Ya, that's why we should take AMD/NV marketing slides with a grain of salt but it took 3 pages until someone called them out.
I am shocked that AMD has actually gained mobile dGPU market share and it has nearly 35% market share in the mobile segment vs. just 23.6% on the desktop. Who is even buying laptops with AMD's dGPUs in them now? This is very surprising to me that their mobile dGPU division is doing miles better than their desktop cards because their desktop cards are actually very competitive in the $100-400 segments but their mobile dGPUs are not at all. I would have guessed that by now nV has > 90% mobile dGPU market share and I was way wrong.
Looks to me like the data is pretty close, actually. Just shifted over as one represents sell in and the other sell out.
One data set is the units sold to partners, the "sell in". Partners are shipped batches all at once and they will then have to be sold to the consumer. They will adjust depending on how well they sell.
Isn't it strange how close the data is, if you shift it over a quarter. This is because the other one is trying to represent the sell out figures. But this one is actually not a real number, it is not the amount of units sold to customers. The Mercury sell out figures are not actual units but an attempt to represent real data by averaging. It's a 4 quarter average by volume in attempt to smooth out heavy swings that would occur if a partner stocked up majorly with anticipation but then find the product failed to sell as well as they thought. In the end, it doesn't matter much because the partner will end up ordering less next time and the data will reflect that in the next quarter. Mercury's attempt to smooth out by a 4 quarter average is not more accurate and nvidia's data "not to be trusted", as you are trying to make it out to be. You just have to understand what each one is. Mercury's averaging method could be great accept it has one major flaw, if AMDs marketshare really does plummet, their average of the last four quarters is actually boosting up this drop off and smoothing it over. The Mercury's method only works if there are no real large swings in market share. So their attempt to smooth out possible swings from large orders a partner may make isn't the correct way to do it, it's just a 4 quarter average.
Using the actual numbers shipped to partners is real data. The draw back is that those units are just filling channels and stock on shelves, they haven't been sold to the consumer yet. The beautiful thing is that if these units don't sell, the partner will not order. So the data sorts itself out, when the partner doesn't order again. The boost up from the order will either actually be sold or it will be met with a dip when they aren't shipped another large quantity. But the data will reflect that. The numbers are real and it all sorts itself out. You just may see more bumps if a product fails to sell as expected. But unless these partners are totally incompetent, the bumps won't all that large.
Mercury average of 4 quarters can smooth out those bumps but it's not actual sell data for that quarter. It's an average of the last 4 quarters. The worst possible scenario in a 4 quarter average is a sudden and fast drop off. Then their data doesn't reflect this, it simply isn't a good method when a company is loosing market share fast.
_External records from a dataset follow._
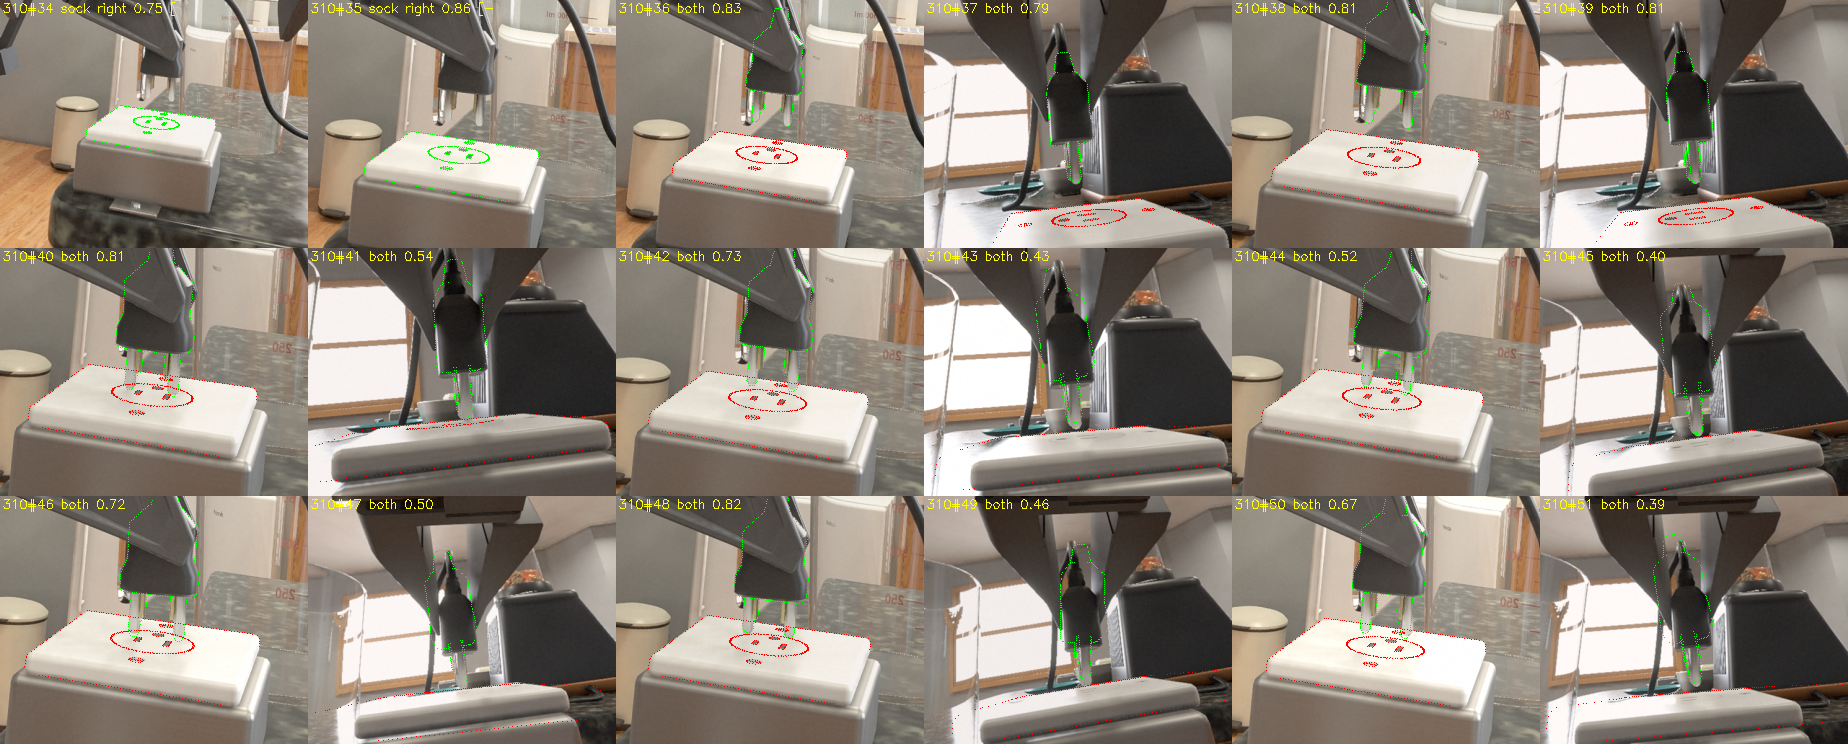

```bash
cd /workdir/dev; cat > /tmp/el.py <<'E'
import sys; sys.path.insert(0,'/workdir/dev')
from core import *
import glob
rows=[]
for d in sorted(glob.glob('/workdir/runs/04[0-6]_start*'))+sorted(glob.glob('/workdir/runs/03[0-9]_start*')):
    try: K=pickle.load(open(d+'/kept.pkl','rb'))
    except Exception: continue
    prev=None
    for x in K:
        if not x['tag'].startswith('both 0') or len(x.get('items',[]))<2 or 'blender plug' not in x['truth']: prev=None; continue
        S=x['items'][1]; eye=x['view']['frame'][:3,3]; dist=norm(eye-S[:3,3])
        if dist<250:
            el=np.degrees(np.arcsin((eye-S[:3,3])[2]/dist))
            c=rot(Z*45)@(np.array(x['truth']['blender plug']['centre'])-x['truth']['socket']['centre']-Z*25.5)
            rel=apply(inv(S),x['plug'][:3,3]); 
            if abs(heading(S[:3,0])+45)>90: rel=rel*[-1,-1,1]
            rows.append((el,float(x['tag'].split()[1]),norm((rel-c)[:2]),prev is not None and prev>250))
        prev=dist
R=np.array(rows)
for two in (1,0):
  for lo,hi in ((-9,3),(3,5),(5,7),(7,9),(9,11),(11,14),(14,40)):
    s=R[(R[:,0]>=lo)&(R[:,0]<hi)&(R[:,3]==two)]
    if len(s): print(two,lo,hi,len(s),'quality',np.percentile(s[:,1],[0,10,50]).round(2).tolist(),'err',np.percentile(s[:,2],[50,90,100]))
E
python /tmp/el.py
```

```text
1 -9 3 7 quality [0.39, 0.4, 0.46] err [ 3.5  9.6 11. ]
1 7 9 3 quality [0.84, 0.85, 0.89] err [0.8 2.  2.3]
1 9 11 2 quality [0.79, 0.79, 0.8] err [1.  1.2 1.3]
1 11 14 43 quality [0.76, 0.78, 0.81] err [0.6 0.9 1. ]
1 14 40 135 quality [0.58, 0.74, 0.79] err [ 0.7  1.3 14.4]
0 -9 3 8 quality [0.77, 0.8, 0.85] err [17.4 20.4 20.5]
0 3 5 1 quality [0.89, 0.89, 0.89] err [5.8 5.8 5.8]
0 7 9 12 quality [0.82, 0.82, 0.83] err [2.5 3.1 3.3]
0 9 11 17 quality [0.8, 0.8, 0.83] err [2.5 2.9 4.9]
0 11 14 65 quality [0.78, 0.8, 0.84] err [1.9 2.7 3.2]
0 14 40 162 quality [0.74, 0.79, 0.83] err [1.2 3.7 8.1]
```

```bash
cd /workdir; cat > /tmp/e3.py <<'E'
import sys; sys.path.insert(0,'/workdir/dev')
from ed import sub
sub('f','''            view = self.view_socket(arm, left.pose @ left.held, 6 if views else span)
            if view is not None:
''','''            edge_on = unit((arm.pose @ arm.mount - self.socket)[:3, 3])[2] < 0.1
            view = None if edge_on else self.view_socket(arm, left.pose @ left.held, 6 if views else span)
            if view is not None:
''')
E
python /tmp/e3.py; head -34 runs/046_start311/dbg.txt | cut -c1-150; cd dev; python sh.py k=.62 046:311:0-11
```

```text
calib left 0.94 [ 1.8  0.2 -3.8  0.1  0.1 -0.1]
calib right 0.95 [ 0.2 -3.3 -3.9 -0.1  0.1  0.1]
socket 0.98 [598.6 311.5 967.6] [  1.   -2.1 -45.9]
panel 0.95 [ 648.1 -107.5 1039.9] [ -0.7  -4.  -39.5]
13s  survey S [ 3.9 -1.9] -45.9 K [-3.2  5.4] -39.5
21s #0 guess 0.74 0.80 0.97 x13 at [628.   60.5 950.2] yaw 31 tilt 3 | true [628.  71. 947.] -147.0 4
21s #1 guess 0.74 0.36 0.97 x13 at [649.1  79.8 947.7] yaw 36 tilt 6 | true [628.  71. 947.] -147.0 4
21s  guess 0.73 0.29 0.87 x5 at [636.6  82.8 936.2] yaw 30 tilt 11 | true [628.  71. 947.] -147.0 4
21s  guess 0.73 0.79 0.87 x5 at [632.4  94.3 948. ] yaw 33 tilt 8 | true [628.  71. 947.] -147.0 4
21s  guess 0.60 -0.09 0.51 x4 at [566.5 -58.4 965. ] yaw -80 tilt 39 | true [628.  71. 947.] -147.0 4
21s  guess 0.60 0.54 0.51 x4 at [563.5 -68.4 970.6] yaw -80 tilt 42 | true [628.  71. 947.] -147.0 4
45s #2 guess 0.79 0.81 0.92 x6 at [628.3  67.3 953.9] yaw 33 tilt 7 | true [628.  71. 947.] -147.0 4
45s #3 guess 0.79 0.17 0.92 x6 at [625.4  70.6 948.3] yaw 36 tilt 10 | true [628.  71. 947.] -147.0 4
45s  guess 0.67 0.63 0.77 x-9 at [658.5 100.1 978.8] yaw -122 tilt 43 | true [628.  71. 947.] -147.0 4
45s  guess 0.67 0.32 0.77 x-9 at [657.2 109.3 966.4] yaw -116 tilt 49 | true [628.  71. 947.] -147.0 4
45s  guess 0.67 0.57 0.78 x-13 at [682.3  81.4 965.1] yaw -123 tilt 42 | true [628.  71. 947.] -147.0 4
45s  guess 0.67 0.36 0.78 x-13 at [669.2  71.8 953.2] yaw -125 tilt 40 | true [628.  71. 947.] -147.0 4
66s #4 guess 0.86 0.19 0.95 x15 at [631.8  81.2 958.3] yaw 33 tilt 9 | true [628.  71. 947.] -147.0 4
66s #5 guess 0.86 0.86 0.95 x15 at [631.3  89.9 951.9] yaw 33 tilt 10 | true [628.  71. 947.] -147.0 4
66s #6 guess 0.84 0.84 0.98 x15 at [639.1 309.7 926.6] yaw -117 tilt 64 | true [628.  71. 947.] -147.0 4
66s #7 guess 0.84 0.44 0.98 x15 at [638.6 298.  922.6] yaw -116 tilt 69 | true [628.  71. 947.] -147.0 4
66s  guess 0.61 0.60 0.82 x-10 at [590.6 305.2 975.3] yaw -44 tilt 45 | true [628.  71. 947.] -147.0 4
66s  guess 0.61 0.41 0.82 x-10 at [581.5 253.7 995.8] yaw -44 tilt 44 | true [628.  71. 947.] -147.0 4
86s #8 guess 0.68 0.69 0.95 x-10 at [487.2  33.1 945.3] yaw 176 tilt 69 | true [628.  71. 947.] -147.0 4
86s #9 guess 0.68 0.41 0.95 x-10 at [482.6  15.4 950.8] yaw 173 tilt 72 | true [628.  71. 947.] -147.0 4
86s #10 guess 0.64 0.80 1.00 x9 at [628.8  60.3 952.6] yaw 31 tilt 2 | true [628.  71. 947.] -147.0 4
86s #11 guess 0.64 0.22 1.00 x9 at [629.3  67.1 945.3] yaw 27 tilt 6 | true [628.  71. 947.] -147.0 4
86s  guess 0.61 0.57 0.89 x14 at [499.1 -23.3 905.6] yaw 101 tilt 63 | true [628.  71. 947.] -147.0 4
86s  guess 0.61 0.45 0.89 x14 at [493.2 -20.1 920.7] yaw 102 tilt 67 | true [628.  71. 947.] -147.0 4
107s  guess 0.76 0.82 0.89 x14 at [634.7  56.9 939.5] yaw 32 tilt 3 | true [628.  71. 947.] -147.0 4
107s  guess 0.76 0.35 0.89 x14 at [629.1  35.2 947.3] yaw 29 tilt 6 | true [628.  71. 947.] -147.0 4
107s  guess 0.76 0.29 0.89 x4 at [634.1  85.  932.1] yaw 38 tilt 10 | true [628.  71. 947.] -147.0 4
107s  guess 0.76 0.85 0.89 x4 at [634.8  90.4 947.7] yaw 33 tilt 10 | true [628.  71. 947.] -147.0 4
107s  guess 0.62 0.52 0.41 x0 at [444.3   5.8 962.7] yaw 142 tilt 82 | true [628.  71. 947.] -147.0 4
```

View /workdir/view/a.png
You just won't see it.
That's why the data doesn't look as bad, it's not because nvidia is lying or cheating. It is because Mercury is giving you the a 4 quarter average and 2 of those quarters AMD had close to 40% market share.
I hope you are capable to see this, the Mercury method is not the better way in this case. It is actually more flawed than looking at partner shipments. And if nvidia partners over ordered, then next quarter it will sort itself out. There will be a corresponding dip.
You should also know that the sell in data, the shipments to the partners, those would have happened. Your insistence that the 300series has no impact is just wrong here, because partners order and fill the channels long before you can buy one. And this is also the reason why you are wrong about the 980 and 970 surge, the market share data does reflect maxwell just as expected. The partners would have ordered and filled the channels long before the actual cards launched. So saying that maxwell didn't cause the market share shift last yr in Q3 is just wrong. It's clear you don't/didn't understand how this works. It I am pretty sure you will ignore the facts and just carry on.